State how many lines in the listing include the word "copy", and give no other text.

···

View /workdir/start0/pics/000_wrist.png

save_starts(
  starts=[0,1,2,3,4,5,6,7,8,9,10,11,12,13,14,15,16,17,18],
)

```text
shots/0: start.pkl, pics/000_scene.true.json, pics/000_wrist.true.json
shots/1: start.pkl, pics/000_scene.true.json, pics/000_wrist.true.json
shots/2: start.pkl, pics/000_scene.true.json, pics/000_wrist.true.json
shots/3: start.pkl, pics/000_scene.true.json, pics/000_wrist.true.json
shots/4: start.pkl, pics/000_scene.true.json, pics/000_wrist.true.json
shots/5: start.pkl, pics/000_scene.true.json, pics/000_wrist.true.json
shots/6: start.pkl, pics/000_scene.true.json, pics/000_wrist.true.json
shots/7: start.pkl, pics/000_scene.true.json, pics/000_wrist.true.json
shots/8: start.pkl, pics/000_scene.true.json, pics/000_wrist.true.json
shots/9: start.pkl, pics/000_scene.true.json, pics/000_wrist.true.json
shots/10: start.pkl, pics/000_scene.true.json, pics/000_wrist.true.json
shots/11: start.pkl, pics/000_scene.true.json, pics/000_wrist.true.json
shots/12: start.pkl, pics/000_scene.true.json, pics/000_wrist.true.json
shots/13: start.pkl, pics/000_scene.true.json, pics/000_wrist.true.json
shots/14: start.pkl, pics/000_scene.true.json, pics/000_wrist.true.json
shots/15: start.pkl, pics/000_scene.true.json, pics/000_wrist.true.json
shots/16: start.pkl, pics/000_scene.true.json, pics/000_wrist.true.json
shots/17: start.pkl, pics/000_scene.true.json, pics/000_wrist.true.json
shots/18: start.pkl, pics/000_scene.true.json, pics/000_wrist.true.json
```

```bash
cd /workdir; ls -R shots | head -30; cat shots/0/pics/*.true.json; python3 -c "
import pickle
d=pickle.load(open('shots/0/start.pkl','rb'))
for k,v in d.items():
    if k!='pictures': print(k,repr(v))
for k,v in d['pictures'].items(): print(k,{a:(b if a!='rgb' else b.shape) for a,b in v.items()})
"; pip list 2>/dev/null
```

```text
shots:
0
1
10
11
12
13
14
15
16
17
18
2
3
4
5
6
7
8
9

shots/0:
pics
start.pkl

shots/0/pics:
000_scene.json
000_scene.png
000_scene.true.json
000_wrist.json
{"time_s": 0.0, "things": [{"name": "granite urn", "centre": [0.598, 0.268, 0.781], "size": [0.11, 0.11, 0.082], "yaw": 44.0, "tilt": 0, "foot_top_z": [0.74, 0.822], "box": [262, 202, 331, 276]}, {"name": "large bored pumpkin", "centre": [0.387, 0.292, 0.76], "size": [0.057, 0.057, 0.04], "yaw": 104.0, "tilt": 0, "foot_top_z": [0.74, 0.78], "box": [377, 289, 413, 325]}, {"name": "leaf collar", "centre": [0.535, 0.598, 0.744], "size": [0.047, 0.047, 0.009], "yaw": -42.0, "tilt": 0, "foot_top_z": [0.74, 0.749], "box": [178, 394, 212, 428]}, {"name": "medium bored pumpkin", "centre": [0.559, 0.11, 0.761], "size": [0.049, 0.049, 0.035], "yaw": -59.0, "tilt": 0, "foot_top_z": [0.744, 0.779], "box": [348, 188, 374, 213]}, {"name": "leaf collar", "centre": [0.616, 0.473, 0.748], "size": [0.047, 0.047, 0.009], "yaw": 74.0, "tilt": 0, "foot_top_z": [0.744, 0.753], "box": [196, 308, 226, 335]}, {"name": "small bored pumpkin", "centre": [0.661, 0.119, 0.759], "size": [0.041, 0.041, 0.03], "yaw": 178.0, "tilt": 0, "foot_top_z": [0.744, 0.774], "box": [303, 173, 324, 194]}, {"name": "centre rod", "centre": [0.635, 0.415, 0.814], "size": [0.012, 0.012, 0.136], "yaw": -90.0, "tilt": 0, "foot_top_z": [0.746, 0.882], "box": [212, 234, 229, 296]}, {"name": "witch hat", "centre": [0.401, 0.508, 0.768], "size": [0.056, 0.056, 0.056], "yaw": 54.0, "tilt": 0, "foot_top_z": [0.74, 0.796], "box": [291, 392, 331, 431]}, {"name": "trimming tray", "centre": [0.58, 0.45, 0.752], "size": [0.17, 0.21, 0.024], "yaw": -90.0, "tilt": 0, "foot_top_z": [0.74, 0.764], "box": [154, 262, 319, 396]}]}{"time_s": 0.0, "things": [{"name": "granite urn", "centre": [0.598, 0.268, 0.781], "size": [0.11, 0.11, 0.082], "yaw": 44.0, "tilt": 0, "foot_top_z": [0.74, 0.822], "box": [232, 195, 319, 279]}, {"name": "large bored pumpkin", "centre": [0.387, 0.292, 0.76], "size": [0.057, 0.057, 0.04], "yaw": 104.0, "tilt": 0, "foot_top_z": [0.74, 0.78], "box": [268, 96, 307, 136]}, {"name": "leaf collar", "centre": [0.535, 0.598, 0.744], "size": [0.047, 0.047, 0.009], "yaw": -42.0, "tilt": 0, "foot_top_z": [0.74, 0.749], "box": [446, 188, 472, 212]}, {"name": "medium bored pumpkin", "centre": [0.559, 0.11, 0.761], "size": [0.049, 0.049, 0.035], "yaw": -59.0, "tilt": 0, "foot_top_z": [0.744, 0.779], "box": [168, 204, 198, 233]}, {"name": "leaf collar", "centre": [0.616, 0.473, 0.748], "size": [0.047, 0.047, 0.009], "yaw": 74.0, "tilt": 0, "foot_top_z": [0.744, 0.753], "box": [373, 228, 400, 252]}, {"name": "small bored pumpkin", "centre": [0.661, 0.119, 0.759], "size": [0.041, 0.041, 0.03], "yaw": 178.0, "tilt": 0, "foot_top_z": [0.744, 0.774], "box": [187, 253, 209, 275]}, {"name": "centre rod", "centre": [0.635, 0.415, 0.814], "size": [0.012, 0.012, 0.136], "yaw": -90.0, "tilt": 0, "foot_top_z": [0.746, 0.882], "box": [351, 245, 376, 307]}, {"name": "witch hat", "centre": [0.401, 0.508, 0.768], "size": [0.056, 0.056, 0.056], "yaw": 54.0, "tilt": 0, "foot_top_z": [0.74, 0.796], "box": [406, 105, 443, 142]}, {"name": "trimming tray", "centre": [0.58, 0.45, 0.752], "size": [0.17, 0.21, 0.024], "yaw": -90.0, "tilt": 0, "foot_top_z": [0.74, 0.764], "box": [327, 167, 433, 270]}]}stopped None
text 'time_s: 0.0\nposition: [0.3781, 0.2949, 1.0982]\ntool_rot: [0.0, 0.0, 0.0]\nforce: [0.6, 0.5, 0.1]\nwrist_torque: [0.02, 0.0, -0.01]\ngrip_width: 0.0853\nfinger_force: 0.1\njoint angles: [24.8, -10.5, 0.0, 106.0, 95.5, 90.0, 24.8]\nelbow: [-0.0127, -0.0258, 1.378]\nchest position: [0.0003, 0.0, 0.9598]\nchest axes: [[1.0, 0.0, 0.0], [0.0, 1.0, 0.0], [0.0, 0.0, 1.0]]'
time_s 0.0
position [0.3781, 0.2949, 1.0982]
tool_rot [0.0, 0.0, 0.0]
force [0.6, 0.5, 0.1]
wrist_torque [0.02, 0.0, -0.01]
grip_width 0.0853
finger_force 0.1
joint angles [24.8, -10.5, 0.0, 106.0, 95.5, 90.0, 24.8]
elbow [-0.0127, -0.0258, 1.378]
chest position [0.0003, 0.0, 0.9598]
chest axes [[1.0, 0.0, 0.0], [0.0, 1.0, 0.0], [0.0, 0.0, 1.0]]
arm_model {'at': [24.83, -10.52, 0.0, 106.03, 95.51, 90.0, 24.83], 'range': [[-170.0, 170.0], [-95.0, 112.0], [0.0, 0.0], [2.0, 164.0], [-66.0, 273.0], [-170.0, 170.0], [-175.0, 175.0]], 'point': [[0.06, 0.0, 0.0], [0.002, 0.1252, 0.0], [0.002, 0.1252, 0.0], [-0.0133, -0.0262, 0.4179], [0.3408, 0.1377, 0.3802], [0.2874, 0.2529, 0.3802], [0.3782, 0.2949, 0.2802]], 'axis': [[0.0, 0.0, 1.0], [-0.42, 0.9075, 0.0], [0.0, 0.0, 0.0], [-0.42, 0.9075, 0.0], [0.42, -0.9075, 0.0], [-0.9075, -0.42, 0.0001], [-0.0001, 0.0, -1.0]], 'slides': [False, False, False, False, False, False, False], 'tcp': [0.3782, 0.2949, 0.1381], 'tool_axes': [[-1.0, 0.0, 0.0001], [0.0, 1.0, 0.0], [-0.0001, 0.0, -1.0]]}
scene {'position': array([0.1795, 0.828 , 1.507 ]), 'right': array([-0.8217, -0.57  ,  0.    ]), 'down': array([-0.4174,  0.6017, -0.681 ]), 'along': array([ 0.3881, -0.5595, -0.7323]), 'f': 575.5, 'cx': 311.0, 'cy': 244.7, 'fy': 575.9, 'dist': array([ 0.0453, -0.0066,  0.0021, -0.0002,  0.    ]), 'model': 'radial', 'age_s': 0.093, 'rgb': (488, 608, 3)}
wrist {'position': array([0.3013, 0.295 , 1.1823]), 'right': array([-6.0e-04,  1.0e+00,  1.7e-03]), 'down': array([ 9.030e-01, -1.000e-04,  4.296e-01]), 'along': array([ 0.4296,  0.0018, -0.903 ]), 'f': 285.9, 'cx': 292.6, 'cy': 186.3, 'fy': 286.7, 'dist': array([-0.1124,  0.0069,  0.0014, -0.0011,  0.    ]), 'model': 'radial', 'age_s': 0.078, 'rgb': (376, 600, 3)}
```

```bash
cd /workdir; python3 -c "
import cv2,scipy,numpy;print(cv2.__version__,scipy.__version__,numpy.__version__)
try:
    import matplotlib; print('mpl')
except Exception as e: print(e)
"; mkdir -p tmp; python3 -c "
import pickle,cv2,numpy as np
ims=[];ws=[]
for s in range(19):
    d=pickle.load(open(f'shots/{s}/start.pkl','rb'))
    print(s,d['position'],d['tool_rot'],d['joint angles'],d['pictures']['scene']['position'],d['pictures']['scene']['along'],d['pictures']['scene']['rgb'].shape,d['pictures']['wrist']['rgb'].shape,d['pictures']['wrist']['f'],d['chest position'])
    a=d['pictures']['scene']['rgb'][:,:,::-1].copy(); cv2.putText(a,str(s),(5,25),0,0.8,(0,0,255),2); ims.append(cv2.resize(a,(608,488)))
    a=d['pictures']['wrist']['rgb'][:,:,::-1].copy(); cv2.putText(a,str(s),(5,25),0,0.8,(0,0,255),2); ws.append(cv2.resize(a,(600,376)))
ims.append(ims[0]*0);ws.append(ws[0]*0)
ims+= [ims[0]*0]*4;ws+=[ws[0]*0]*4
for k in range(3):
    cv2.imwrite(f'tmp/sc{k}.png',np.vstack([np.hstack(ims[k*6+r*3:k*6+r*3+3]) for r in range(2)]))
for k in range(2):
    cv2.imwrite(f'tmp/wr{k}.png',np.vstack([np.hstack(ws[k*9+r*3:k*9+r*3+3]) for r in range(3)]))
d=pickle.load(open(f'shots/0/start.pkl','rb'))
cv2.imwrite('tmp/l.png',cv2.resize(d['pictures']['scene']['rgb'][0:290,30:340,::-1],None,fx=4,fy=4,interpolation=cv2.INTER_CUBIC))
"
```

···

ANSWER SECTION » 2